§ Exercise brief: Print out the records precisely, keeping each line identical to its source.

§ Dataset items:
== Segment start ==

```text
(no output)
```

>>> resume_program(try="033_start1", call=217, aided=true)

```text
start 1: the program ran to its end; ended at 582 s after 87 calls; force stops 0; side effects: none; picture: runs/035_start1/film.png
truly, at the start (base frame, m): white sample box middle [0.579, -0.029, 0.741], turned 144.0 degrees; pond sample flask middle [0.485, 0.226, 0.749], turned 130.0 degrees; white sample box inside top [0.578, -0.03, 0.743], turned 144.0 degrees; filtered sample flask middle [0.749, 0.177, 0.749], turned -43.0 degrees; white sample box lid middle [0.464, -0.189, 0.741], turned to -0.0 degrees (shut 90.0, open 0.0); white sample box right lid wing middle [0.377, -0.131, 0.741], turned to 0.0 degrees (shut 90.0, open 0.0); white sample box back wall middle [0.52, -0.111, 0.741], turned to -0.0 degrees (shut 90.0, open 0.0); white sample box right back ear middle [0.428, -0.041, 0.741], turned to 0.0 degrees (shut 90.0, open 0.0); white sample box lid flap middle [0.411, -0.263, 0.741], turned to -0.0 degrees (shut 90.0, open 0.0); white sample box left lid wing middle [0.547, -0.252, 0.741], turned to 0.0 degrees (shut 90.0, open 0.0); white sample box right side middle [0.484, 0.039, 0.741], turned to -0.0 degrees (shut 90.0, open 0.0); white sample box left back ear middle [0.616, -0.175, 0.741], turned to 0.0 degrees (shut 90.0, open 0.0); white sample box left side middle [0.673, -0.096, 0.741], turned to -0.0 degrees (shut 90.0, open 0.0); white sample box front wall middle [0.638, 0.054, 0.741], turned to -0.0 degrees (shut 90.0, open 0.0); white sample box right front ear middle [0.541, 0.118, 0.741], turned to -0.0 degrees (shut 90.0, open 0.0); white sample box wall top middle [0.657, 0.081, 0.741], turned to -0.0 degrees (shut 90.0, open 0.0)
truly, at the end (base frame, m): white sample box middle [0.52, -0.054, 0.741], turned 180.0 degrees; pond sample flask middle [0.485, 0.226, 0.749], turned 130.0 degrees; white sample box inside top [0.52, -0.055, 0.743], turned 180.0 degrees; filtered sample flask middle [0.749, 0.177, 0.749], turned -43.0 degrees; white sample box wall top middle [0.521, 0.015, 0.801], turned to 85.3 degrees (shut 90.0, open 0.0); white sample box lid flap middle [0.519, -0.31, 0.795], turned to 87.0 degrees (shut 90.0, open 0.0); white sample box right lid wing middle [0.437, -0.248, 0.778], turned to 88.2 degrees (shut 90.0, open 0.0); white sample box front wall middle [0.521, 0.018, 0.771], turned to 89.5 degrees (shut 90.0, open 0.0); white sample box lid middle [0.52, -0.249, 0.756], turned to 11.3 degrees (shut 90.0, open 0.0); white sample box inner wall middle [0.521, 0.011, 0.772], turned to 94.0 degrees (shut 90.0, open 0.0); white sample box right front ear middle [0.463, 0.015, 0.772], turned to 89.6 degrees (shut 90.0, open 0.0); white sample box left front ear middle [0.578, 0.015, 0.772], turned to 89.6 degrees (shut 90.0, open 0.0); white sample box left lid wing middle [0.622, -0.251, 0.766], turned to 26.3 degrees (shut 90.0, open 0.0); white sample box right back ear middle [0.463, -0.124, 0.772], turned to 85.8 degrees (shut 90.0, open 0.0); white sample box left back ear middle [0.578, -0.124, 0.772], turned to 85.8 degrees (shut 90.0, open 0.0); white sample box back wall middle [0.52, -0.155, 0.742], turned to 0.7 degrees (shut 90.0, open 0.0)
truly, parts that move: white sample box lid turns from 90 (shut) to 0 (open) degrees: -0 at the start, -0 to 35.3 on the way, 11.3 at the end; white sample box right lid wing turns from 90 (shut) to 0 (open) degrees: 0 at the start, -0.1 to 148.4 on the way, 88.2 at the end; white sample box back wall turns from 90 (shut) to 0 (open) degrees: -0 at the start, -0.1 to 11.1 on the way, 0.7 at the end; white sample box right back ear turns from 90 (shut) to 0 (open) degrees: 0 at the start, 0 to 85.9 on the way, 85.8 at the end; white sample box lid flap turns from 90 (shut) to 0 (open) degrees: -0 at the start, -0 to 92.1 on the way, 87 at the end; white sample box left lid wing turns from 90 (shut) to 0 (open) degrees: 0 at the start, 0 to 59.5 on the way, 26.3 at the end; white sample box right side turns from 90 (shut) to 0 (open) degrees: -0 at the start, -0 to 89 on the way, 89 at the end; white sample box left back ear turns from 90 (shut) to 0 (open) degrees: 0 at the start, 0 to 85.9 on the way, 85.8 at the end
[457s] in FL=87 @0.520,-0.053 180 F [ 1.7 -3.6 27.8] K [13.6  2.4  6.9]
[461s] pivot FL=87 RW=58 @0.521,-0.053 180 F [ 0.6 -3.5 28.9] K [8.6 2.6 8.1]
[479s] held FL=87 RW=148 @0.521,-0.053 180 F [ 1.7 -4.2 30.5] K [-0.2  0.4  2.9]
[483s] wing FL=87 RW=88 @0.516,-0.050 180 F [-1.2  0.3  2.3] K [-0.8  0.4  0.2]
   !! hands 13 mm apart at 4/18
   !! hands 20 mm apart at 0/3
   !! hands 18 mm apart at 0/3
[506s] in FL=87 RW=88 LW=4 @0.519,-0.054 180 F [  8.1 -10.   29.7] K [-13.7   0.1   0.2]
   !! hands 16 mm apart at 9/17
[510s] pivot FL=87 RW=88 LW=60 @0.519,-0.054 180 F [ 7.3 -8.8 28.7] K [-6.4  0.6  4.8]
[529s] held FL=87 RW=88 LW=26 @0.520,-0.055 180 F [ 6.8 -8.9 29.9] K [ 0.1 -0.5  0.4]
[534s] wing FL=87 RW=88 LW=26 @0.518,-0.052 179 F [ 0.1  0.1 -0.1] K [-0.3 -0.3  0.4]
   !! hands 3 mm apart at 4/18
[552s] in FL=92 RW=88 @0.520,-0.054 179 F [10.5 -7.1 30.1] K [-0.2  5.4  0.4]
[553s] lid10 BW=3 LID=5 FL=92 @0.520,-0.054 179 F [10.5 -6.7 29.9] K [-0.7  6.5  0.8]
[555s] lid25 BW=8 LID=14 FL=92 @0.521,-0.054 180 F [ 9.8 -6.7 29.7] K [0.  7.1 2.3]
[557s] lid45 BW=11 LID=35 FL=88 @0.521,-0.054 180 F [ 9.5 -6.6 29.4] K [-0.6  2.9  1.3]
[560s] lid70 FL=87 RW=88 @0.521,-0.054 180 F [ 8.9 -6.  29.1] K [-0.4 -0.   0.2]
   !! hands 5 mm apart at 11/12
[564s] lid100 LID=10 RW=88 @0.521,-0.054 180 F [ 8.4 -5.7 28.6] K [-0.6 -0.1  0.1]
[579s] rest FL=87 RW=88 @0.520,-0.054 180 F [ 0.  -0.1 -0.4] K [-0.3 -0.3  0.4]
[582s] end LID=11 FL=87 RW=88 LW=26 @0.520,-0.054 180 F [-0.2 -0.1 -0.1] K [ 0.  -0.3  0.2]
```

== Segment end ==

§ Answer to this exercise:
```text
(no output)
```

>>> resume_program(try="033_start1", call=217, aided=true)

```text
start 1: the program ran to its end; ended at 582 s after 87 calls; force stops 0; side effects: none; picture: runs/035_start1/film.png
truly, at the start (base frame, m): white sample box middle [0.579, -0.029, 0.741], turned 144.0 degrees; pond sample flask middle [0.485, 0.226, 0.749], turned 130.0 degrees; white sample box inside top [0.578, -0.03, 0.743], turned 144.0 degrees; filtered sample flask middle [0.749, 0.177, 0.749], turned -43.0 degrees; white sample box lid middle [0.464, -0.189, 0.741], turned to -0.0 degrees (shut 90.0, open 0.0); white sample box right lid wing middle [0.377, -0.131, 0.741], turned to 0.0 degrees (shut 90.0, open 0.0); white sample box back wall middle [0.52, -0.111, 0.741], turned to -0.0 degrees (shut 90.0, open 0.0); white sample box right back ear middle [0.428, -0.041, 0.741], turned to 0.0 degrees (shut 90.0, open 0.0); white sample box lid flap middle [0.411, -0.263, 0.741], turned to -0.0 degrees (shut 90.0, open 0.0); white sample box left lid wing middle [0.547, -0.252, 0.741], turned to 0.0 degrees (shut 90.0, open 0.0); white sample box right side middle [0.484, 0.039, 0.741], turned to -0.0 degrees (shut 90.0, open 0.0); white sample box left back ear middle [0.616, -0.175, 0.741], turned to 0.0 degrees (shut 90.0, open 0.0); white sample box left side middle [0.673, -0.096, 0.741], turned to -0.0 degrees (shut 90.0, open 0.0); white sample box front wall middle [0.638, 0.054, 0.741], turned to -0.0 degrees (shut 90.0, open 0.0); white sample box right front ear middle [0.541, 0.118, 0.741], turned to -0.0 degrees (shut 90.0, open 0.0); white sample box wall top middle [0.657, 0.081, 0.741], turned to -0.0 degrees (shut 90.0, open 0.0)
truly, at the end (base frame, m): white sample box middle [0.52, -0.054, 0.741], turned 180.0 degrees; pond sample flask middle [0.485, 0.226, 0.749], turned 130.0 degrees; white sample box inside top [0.52, -0.055, 0.743], turned 180.0 degrees; filtered sample flask middle [0.749, 0.177, 0.749], turned -43.0 degrees; white sample box wall top middle [0.521, 0.015, 0.801], turned to 85.3 degrees (shut 90.0, open 0.0); white sample box lid flap middle [0.519, -0.31, 0.795], turned to 87.0 degrees (shut 90.0, open 0.0); white sample box right lid wing middle [0.437, -0.248, 0.778], turned to 88.2 degrees (shut 90.0, open 0.0); white sample box front wall middle [0.521, 0.018, 0.771], turned to 89.5 degrees (shut 90.0, open 0.0); white sample box lid middle [0.52, -0.249, 0.756], turned to 11.3 degrees (shut 90.0, open 0.0); white sample box inner wall middle [0.521, 0.011, 0.772], turned to 94.0 degrees (shut 90.0, open 0.0); white sample box right front ear middle [0.463, 0.015, 0.772], turned to 89.6 degrees (shut 90.0, open 0.0); white sample box left front ear middle [0.578, 0.015, 0.772], turned to 89.6 degrees (shut 90.0, open 0.0); white sample box left lid wing middle [0.622, -0.251, 0.766], turned to 26.3 degrees (shut 90.0, open 0.0); white sample box right back ear middle [0.463, -0.124, 0.772], turned to 85.8 degrees (shut 90.0, open 0.0); white sample box left back ear middle [0.578, -0.124, 0.772], turned to 85.8 degrees (shut 90.0, open 0.0); white sample box back wall middle [0.52, -0.155, 0.742], turned to 0.7 degrees (shut 90.0, open 0.0)
truly, parts that move: white sample box lid turns from 90 (shut) to 0 (open) degrees: -0 at the start, -0 to 35.3 on the way, 11.3 at the end; white sample box right lid wing turns from 90 (shut) to 0 (open) degrees: 0 at the start, -0.1 to 148.4 on the way, 88.2 at the end; white sample box back wall turns from 90 (shut) to 0 (open) degrees: -0 at the start, -0.1 to 11.1 on the way, 0.7 at the end; white sample box right back ear turns from 90 (shut) to 0 (open) degrees: 0 at the start, 0 to 85.9 on the way, 85.8 at the end; white sample box lid flap turns from 90 (shut) to 0 (open) degrees: -0 at the start, -0 to 92.1 on the way, 87 at the end; white sample box left lid wing turns from 90 (shut) to 0 (open) degrees: 0 at the start, 0 to 59.5 on the way, 26.3 at the end; white sample box right side turns from 90 (shut) to 0 (open) degrees: -0 at the start, -0 to 89 on the way, 89 at the end; white sample box left back ear turns from 90 (shut) to 0 (open) degrees: 0 at the start, 0 to 85.9 on the way, 85.8 at the end
[457s] in FL=87 @0.520,-0.053 180 F [ 1.7 -3.6 27.8] K [13.6  2.4  6.9]
[461s] pivot FL=87 RW=58 @0.521,-0.053 180 F [ 0.6 -3.5 28.9] K [8.6 2.6 8.1]
[479s] held FL=87 RW=148 @0.521,-0.053 180 F [ 1.7 -4.2 30.5] K [-0.2  0.4  2.9]
[483s] wing FL=87 RW=88 @0.516,-0.050 180 F [-1.2  0.3  2.3] K [-0.8  0.4  0.2]
   !! hands 13 mm apart at 4/18
   !! hands 20 mm apart at 0/3
   !! hands 18 mm apart at 0/3
[506s] in FL=87 RW=88 LW=4 @0.519,-0.054 180 F [  8.1 -10.   29.7] K [-13.7   0.1   0.2]
   !! hands 16 mm apart at 9/17
[510s] pivot FL=87 RW=88 LW=60 @0.519,-0.054 180 F [ 7.3 -8.8 28.7] K [-6.4  0.6  4.8]
[529s] held FL=87 RW=88 LW=26 @0.520,-0.055 180 F [ 6.8 -8.9 29.9] K [ 0.1 -0.5  0.4]
[534s] wing FL=87 RW=88 LW=26 @0.518,-0.052 179 F [ 0.1  0.1 -0.1] K [-0.3 -0.3  0.4]
   !! hands 3 mm apart at 4/18
[552s] in FL=92 RW=88 @0.520,-0.054 179 F [10.5 -7.1 30.1] K [-0.2  5.4  0.4]
[553s] lid10 BW=3 LID=5 FL=92 @0.520,-0.054 179 F [10.5 -6.7 29.9] K [-0.7  6.5  0.8]
[555s] lid25 BW=8 LID=14 FL=92 @0.521,-0.054 180 F [ 9.8 -6.7 29.7] K [0.  7.1 2.3]
[557s] lid45 BW=11 LID=35 FL=88 @0.521,-0.054 180 F [ 9.5 -6.6 29.4] K [-0.6  2.9  1.3]
[560s] lid70 FL=87 RW=88 @0.521,-0.054 180 F [ 8.9 -6.  29.1] K [-0.4 -0.   0.2]
   !! hands 5 mm apart at 11/12
[564s] lid100 LID=10 RW=88 @0.521,-0.054 180 F [ 8.4 -5.7 28.6] K [-0.6 -0.1  0.1]
[579s] rest FL=87 RW=88 @0.520,-0.054 180 F [ 0.  -0.1 -0.4] K [-0.3 -0.3  0.4]
[582s] end LID=11 FL=87 RW=88 LW=26 @0.520,-0.054 180 F [-0.2 -0.1 -0.1] K [ 0.  -0.3  0.2]
```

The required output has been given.